关 键 词:语音识别  隐马尔可夫模型  多层感知器  神经网络结构
文章编号:1004-9037(2002)01-0025-04
修稿时间:2000-12-18

A Simplified Neural Network Architecture for a Hybrid Speech Recognition System
Deng Wei. A Simplified Neural Network Architecture for a Hybrid Speech Recognition System[J]. Journal of Data Acquisition & Processing, 2002, 17(1): 25-28
Authors:Deng Wei
Abstract:A simplified neural network architecture is presented. It is applicable to any small vocabulary hybrid speech recognition system that combines hidden Markov model (HMM) with multi-layer perceptron (MLP). By using the regular two-dimensional array of HMM states in a hybrid speech recognition system with small vocabulary size, the factorization of observation probabilities is performed.
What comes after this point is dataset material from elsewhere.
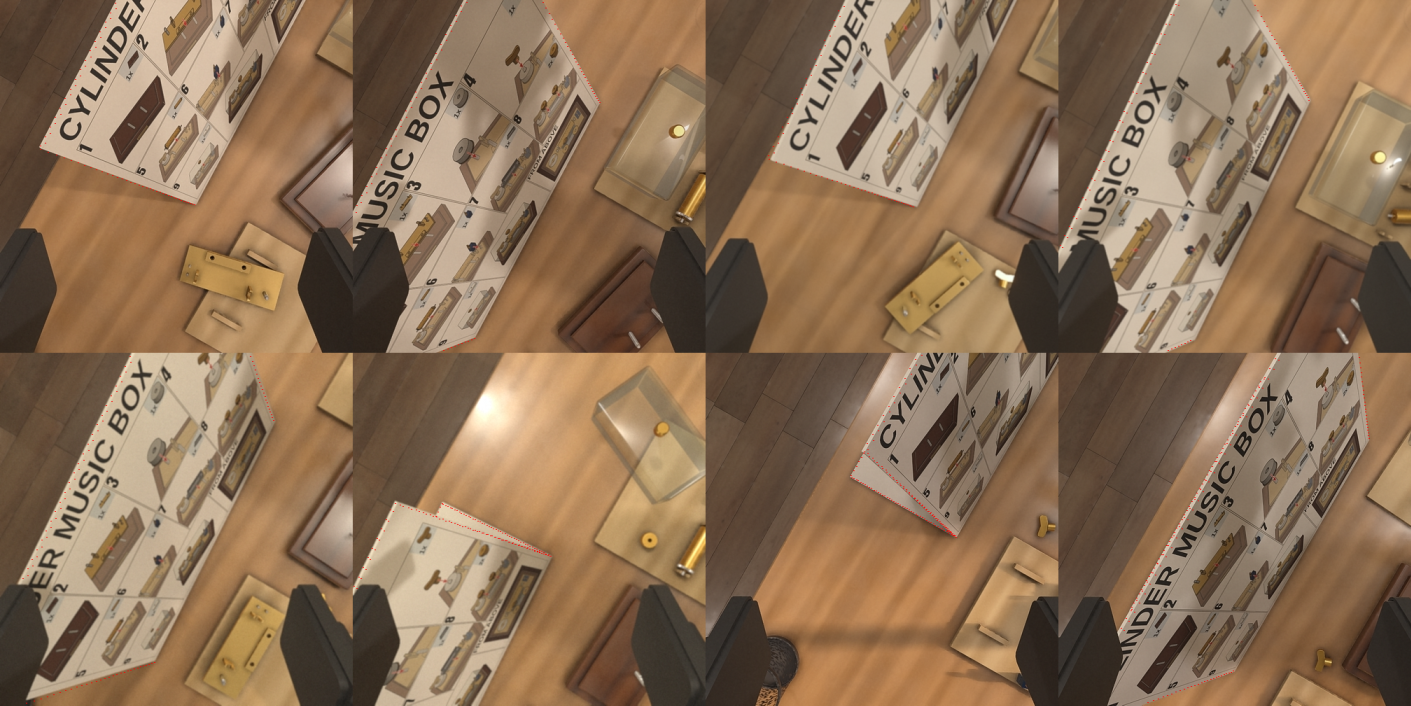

Based on this approach, by using the property of the two-dimensional structure possessed by the HMM, a simplified neural network architecture consisting of multiple simple MLPs, employed to estimate observation probabilities is achieved. The theoretical analysis and the results of the speech recognition experiments show that the simplified neural network architecture is superior to that of Franco, et al .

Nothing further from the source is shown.